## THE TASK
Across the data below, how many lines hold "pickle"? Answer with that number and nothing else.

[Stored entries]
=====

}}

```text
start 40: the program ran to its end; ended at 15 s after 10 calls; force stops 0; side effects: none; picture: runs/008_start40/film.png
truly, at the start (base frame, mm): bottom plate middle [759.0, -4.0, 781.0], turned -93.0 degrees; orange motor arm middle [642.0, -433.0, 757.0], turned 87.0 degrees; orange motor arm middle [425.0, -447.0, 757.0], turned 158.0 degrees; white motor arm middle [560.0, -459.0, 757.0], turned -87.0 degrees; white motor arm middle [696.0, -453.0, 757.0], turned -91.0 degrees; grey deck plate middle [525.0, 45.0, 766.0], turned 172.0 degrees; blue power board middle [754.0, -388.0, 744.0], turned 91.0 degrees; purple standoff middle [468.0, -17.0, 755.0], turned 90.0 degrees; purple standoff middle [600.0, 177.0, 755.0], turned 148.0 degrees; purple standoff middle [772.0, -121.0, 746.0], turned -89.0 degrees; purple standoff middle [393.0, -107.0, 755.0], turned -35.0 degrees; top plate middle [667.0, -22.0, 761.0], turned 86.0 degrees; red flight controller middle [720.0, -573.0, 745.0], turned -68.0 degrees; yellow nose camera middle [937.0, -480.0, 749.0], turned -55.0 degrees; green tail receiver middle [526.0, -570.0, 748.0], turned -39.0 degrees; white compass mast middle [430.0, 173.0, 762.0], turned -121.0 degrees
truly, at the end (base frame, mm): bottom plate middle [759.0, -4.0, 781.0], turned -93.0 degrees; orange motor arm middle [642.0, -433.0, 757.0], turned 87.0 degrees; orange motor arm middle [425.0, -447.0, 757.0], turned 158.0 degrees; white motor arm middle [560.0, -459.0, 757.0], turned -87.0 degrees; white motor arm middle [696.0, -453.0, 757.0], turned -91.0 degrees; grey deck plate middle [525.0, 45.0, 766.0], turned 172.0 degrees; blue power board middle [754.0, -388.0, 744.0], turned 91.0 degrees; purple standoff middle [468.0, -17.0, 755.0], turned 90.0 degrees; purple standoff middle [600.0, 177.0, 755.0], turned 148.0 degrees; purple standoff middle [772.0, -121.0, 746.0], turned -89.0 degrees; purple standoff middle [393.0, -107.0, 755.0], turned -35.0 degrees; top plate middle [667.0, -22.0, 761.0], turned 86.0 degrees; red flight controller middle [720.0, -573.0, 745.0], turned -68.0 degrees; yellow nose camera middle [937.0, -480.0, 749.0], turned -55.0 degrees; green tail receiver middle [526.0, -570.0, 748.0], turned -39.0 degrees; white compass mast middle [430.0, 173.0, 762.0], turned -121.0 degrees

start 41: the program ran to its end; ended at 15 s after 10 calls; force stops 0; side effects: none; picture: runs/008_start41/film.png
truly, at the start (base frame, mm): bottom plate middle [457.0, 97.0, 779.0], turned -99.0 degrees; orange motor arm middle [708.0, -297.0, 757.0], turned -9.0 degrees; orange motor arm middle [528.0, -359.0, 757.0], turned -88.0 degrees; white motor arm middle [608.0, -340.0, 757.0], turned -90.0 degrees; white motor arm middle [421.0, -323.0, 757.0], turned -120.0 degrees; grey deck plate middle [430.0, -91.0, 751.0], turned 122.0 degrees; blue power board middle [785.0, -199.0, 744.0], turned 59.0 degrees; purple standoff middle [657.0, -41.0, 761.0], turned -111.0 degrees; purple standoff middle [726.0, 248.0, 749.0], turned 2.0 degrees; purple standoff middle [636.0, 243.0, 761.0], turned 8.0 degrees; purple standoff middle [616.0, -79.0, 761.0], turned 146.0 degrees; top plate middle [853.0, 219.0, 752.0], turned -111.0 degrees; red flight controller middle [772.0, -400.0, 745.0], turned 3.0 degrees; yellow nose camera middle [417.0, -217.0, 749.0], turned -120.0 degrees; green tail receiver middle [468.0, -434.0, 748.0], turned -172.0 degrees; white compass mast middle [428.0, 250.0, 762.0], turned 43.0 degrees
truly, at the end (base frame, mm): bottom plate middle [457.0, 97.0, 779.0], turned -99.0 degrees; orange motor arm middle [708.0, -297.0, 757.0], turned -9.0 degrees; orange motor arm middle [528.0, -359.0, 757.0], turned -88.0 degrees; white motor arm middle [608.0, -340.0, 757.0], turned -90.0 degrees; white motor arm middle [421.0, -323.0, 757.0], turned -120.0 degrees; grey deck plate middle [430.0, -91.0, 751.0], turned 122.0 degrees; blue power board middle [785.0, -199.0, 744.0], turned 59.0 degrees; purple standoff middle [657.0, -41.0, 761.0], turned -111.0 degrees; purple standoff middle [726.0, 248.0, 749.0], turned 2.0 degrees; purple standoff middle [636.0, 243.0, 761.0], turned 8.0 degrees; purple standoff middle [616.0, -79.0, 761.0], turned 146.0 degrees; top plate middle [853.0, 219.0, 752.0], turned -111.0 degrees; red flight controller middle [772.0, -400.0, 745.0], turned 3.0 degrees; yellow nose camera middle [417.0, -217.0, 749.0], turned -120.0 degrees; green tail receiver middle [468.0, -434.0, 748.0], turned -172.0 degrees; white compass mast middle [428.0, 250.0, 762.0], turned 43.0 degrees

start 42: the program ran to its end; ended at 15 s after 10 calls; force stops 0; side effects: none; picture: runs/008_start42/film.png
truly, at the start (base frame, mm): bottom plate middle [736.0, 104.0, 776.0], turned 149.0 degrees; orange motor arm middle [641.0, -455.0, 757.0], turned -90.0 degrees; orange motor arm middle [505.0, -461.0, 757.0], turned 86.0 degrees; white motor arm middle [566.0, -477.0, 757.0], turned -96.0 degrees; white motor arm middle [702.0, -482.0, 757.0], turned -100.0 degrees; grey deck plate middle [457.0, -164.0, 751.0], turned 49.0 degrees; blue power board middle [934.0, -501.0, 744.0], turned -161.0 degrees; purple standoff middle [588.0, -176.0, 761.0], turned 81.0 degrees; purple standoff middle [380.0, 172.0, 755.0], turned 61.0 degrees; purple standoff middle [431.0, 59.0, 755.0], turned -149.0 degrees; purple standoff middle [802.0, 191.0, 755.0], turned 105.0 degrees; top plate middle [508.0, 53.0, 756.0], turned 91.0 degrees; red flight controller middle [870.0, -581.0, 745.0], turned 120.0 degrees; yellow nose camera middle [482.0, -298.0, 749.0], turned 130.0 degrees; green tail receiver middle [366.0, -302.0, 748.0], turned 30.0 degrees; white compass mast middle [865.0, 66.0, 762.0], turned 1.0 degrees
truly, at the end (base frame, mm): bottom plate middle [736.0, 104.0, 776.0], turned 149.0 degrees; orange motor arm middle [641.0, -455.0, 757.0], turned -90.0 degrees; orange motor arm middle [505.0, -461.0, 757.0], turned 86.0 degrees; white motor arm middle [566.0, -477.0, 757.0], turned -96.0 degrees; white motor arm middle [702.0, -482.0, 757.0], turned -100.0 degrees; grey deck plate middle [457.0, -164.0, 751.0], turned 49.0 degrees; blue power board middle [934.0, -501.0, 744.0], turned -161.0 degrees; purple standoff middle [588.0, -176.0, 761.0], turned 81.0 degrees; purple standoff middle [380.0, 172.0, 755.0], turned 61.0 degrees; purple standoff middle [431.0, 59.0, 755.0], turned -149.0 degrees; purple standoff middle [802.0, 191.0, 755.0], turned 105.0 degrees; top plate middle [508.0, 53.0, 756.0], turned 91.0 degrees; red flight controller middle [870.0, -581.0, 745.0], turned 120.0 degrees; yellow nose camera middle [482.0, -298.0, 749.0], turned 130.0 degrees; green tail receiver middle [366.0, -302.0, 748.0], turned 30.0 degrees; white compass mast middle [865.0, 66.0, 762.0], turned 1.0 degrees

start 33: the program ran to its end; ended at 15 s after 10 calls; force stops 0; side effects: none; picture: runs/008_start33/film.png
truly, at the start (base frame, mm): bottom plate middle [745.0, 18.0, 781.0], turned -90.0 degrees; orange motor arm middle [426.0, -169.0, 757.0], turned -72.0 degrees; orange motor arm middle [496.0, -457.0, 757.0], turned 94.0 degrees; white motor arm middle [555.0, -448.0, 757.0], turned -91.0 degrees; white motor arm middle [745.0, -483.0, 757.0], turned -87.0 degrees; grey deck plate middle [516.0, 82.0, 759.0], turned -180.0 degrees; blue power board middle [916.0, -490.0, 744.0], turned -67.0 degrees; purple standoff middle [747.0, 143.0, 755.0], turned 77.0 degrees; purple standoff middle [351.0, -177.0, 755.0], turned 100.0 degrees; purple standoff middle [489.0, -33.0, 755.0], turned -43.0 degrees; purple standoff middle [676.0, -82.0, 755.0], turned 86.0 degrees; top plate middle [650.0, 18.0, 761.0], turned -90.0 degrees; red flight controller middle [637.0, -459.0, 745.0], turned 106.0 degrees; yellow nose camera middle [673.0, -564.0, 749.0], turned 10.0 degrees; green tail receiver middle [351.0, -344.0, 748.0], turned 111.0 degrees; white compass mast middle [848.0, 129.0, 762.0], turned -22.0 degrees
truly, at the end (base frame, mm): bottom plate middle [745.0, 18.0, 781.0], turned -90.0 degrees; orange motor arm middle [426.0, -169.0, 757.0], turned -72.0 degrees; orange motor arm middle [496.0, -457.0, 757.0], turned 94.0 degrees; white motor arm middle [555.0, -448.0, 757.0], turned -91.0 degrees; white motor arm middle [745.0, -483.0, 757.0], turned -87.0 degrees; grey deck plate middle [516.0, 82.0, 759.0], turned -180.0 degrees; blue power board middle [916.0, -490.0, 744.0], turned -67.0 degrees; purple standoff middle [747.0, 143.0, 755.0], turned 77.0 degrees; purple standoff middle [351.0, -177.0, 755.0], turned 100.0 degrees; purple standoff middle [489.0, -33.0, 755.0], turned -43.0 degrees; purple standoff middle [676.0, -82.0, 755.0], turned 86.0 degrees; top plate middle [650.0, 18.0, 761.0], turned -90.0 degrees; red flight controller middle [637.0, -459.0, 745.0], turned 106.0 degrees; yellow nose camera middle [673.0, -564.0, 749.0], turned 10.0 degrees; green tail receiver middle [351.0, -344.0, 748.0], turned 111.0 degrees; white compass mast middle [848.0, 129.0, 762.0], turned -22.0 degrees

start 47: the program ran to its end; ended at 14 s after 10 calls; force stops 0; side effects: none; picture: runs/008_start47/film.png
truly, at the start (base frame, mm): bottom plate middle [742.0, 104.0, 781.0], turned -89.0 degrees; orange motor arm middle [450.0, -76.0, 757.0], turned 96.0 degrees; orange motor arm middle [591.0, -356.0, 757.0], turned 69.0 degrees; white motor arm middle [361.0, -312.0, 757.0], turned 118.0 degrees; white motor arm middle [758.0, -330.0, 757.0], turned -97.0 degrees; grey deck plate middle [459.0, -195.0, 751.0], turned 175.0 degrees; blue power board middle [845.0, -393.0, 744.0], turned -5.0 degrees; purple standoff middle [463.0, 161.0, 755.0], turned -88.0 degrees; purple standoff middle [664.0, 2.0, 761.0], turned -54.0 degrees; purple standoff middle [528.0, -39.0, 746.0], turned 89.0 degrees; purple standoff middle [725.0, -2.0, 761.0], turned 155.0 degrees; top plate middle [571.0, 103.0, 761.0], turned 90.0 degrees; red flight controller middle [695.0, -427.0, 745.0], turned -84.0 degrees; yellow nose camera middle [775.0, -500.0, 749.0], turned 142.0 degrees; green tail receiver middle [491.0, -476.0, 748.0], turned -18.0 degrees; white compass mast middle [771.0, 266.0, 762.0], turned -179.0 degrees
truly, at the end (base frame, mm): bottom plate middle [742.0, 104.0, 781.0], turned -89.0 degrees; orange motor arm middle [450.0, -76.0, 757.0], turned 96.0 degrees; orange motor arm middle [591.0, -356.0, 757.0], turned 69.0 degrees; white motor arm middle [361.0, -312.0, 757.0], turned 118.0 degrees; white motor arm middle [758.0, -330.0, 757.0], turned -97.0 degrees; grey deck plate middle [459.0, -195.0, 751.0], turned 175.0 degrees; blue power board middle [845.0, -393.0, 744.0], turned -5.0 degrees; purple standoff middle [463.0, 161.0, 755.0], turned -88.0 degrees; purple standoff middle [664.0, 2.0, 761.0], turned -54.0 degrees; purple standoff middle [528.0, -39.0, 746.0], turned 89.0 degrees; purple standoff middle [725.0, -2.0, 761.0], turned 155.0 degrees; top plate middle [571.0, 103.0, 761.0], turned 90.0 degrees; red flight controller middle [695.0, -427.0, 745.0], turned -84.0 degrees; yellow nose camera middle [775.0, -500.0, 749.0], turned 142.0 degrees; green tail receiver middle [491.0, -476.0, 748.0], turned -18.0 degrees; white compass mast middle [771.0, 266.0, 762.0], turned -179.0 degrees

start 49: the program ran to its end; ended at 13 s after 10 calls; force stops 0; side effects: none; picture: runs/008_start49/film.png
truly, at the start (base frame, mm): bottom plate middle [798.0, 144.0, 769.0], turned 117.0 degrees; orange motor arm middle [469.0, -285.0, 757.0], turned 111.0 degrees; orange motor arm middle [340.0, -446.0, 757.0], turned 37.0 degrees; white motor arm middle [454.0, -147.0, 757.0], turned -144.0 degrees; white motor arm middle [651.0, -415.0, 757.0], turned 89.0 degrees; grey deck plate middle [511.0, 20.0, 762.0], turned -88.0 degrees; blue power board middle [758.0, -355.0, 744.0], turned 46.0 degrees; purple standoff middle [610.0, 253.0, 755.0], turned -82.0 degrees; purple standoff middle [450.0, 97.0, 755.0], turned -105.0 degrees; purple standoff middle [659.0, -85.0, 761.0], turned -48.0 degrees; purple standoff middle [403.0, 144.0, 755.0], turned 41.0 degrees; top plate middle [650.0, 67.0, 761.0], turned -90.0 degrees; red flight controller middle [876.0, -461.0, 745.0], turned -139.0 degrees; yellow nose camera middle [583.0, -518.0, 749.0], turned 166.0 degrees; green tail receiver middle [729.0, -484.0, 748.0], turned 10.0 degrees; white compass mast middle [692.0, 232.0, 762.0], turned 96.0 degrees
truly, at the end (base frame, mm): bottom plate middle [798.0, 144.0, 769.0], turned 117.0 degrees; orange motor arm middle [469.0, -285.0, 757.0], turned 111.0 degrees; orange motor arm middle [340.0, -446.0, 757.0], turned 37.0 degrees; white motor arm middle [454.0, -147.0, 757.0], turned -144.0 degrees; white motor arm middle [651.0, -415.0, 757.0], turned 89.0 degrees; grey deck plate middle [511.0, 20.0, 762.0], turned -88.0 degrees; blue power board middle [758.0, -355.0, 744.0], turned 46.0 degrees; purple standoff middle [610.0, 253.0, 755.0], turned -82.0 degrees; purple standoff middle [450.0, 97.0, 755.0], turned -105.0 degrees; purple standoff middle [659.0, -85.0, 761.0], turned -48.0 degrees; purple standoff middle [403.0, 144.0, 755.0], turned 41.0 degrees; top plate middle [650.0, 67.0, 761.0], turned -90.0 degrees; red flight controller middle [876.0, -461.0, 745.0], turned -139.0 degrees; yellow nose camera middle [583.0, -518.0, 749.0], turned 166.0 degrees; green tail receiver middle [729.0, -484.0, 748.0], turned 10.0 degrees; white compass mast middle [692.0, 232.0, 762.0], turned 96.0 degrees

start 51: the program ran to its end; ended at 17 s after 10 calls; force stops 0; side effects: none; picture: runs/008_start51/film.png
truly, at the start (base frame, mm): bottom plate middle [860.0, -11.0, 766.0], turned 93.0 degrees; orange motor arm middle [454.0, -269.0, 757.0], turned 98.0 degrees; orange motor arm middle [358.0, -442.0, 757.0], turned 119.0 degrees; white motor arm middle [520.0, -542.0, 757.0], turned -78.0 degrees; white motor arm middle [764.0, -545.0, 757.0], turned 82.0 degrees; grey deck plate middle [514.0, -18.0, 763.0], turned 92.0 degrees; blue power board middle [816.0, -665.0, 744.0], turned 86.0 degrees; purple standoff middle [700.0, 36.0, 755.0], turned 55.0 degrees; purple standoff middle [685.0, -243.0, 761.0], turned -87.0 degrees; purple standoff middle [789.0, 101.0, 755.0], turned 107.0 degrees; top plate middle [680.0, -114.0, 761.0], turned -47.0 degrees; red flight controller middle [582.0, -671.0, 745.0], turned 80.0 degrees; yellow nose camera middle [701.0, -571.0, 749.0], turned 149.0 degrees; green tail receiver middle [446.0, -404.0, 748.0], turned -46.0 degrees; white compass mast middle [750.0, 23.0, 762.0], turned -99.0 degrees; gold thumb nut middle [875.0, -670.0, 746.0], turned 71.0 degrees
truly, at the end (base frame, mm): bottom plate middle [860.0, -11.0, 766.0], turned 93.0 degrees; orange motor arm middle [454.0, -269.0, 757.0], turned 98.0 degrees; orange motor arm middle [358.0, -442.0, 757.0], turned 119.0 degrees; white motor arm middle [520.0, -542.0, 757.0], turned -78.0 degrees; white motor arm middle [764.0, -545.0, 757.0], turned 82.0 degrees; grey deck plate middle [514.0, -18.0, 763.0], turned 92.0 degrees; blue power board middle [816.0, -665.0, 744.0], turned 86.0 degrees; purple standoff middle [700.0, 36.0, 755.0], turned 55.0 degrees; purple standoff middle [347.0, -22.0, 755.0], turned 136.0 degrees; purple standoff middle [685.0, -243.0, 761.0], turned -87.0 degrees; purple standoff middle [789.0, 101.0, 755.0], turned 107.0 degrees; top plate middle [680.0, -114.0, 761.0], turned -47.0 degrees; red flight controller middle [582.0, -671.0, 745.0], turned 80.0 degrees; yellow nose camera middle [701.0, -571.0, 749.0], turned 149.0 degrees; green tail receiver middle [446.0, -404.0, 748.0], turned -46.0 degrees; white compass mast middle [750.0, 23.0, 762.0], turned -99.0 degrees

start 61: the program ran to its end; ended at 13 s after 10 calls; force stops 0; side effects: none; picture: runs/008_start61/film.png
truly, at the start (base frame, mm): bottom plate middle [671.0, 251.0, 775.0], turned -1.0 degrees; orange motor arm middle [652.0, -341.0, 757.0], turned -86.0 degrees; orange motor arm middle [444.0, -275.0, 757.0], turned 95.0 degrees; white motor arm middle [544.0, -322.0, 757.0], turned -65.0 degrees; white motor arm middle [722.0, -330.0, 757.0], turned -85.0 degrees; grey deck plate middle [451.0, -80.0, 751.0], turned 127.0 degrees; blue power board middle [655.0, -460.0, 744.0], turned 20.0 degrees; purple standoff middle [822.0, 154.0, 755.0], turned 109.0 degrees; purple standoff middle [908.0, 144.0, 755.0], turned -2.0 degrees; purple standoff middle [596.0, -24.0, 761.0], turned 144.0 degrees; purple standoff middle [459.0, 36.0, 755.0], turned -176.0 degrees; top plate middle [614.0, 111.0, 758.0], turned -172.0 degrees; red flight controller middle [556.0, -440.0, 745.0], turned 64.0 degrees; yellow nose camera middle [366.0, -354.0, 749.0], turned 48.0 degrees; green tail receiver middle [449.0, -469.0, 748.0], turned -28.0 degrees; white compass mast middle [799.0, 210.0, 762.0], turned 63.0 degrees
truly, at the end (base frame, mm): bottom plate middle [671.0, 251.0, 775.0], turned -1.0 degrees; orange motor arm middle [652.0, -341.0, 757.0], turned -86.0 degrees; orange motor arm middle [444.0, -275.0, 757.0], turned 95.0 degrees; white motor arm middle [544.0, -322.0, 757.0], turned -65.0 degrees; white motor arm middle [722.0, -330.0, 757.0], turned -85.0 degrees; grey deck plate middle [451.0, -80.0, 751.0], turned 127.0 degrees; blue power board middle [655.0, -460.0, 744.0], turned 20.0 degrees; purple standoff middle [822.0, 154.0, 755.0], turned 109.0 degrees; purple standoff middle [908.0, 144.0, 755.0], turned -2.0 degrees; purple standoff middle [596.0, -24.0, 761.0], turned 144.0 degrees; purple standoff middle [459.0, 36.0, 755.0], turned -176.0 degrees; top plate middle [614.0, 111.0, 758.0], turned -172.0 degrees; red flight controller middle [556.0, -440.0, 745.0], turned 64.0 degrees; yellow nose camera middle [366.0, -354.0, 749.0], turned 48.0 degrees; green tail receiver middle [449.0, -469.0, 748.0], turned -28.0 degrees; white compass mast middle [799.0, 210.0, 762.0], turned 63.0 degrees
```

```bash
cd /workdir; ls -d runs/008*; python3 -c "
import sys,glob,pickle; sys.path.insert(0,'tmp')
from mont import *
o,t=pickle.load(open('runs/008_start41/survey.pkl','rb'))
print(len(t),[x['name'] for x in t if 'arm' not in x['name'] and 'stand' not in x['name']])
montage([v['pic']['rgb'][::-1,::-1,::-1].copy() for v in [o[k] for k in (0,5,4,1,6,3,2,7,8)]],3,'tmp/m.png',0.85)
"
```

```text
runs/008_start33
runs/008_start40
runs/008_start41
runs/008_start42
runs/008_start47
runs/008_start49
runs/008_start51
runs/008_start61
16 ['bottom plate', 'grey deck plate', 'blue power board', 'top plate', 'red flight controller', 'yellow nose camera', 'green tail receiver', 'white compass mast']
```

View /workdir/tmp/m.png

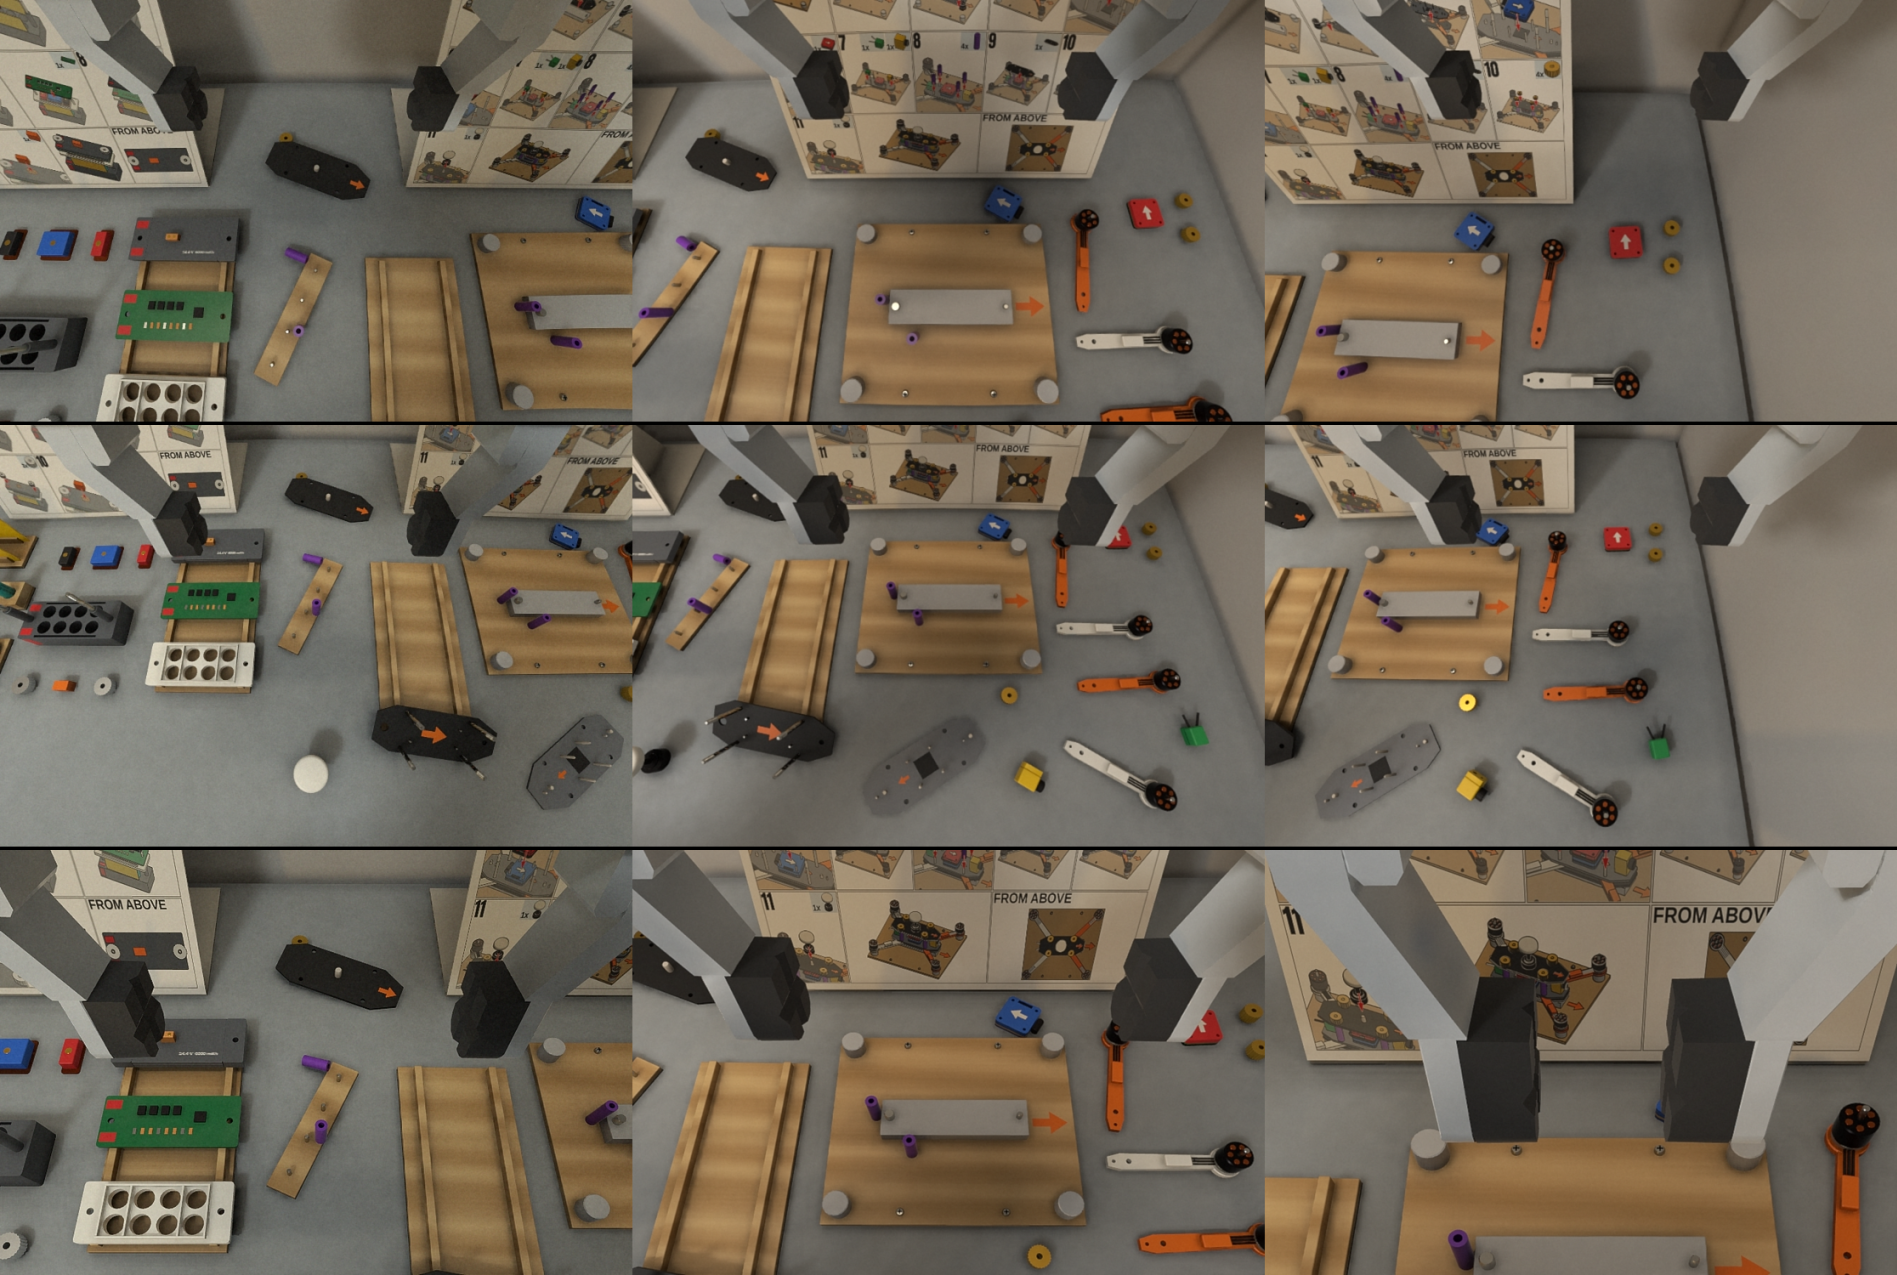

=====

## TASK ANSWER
2